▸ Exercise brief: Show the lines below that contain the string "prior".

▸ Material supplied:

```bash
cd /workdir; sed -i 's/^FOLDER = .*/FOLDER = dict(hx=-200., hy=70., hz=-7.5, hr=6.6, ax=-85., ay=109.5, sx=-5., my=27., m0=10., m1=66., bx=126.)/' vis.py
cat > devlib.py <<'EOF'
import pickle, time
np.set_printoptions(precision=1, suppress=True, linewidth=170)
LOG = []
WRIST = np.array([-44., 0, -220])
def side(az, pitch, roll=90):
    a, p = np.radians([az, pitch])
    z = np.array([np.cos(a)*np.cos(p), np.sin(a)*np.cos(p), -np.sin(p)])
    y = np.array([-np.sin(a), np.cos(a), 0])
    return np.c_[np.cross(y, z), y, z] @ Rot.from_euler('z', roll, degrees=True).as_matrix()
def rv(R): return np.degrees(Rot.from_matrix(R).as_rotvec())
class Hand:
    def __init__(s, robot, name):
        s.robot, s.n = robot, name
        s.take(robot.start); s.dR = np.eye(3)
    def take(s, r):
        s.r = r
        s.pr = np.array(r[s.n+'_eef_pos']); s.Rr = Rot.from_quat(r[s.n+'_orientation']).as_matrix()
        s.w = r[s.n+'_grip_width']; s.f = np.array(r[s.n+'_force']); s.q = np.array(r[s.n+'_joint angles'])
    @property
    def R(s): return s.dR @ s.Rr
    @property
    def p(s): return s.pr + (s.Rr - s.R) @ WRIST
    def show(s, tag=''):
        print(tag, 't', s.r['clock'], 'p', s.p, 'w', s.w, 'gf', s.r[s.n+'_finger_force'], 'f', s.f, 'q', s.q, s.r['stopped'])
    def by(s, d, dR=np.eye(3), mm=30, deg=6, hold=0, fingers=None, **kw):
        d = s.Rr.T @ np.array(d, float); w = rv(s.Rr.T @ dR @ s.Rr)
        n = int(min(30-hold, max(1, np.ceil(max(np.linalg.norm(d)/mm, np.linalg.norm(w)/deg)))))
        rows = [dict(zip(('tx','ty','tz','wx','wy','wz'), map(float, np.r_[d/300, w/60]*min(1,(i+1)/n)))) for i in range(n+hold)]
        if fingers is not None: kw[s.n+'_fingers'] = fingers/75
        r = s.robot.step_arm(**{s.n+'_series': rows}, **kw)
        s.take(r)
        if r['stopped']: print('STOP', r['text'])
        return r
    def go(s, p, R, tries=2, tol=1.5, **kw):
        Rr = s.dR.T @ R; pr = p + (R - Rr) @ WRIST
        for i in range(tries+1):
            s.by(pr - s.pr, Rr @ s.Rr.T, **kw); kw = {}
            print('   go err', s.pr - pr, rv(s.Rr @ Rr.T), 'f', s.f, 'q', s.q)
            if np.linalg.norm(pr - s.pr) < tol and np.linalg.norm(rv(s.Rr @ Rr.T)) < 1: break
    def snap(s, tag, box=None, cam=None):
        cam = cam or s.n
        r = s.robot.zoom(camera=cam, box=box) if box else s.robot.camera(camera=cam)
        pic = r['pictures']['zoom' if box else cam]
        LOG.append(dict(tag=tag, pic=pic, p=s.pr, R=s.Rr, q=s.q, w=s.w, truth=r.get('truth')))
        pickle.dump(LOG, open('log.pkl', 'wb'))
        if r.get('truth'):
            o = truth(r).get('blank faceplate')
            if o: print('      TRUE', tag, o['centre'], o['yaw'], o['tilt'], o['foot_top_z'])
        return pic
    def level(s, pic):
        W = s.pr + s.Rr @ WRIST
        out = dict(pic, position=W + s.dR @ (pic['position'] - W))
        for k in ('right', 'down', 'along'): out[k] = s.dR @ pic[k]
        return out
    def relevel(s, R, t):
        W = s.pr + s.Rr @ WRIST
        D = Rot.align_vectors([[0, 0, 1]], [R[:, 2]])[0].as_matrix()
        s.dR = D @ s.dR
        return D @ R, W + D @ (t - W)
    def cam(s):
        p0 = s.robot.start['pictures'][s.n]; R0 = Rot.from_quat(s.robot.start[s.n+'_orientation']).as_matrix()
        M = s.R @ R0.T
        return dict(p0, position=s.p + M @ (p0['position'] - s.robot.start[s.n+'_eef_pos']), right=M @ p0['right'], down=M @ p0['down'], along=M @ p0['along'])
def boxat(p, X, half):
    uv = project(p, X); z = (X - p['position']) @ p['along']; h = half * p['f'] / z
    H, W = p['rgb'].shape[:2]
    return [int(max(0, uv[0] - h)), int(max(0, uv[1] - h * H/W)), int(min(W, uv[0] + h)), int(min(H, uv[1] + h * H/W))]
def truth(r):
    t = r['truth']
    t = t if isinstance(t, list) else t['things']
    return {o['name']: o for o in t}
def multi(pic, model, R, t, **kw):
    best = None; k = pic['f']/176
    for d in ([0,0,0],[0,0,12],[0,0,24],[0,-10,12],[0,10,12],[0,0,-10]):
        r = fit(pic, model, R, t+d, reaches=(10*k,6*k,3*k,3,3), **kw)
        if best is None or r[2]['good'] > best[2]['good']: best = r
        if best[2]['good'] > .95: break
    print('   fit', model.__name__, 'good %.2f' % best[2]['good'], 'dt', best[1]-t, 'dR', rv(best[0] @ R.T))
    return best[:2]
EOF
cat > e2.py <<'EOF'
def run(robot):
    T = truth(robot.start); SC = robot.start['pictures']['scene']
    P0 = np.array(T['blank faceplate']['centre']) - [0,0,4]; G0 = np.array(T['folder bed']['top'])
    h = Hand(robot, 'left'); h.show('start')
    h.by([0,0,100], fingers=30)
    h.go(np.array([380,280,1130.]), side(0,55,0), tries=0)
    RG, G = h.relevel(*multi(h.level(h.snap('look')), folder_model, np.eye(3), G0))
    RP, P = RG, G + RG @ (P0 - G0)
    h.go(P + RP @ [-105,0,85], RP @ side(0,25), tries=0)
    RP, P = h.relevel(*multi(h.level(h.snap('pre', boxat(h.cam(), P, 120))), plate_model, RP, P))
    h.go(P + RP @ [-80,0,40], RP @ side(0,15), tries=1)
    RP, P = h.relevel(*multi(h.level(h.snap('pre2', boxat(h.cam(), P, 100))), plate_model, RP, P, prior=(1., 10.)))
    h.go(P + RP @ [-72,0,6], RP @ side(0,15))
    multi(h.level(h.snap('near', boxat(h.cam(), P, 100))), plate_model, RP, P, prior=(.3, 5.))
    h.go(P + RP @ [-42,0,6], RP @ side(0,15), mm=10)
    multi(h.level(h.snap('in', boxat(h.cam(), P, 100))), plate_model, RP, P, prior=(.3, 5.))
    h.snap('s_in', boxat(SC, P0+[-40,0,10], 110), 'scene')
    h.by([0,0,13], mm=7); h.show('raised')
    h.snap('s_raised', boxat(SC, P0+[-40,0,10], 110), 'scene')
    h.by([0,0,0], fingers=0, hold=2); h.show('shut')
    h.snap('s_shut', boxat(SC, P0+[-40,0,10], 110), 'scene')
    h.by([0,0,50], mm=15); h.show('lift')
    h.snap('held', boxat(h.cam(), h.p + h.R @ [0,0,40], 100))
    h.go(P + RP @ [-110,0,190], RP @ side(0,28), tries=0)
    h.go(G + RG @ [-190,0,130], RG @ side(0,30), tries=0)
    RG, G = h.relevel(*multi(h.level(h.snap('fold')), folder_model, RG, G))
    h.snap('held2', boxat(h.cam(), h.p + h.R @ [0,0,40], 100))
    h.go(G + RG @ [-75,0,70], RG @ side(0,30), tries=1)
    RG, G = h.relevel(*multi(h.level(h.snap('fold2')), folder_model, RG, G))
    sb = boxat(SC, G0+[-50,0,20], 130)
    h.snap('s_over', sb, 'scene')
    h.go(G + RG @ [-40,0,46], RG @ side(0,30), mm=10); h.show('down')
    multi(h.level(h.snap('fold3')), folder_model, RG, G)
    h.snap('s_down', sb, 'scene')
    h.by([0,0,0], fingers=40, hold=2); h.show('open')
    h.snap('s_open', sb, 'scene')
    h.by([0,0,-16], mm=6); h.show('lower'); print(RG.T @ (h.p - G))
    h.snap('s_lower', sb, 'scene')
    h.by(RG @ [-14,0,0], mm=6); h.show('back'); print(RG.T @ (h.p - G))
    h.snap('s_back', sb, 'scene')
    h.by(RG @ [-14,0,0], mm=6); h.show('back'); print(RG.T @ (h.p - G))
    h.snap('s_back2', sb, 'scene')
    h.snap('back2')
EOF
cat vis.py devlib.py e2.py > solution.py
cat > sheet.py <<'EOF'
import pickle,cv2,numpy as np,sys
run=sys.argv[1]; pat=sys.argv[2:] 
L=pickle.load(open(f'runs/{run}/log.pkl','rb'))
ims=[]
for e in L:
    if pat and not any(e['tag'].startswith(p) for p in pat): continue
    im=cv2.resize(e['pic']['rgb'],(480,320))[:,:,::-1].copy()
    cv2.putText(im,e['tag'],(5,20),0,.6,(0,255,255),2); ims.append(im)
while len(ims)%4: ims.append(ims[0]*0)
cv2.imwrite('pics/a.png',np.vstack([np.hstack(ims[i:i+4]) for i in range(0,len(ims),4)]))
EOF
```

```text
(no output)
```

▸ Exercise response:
    RP, P = h.relevel(*multi(h.level(h.snap('pre2', boxat(h.cam(), P, 100))), plate_model, RP, P, prior=(1., 10.)))
    multi(h.level(h.snap('near', boxat(h.cam(), P, 100))), plate_model, RP, P, prior=(.3, 5.))
    multi(h.level(h.snap('in', boxat(h.cam(), P, 100))), plate_model, RP, P, prior=(.3, 5.))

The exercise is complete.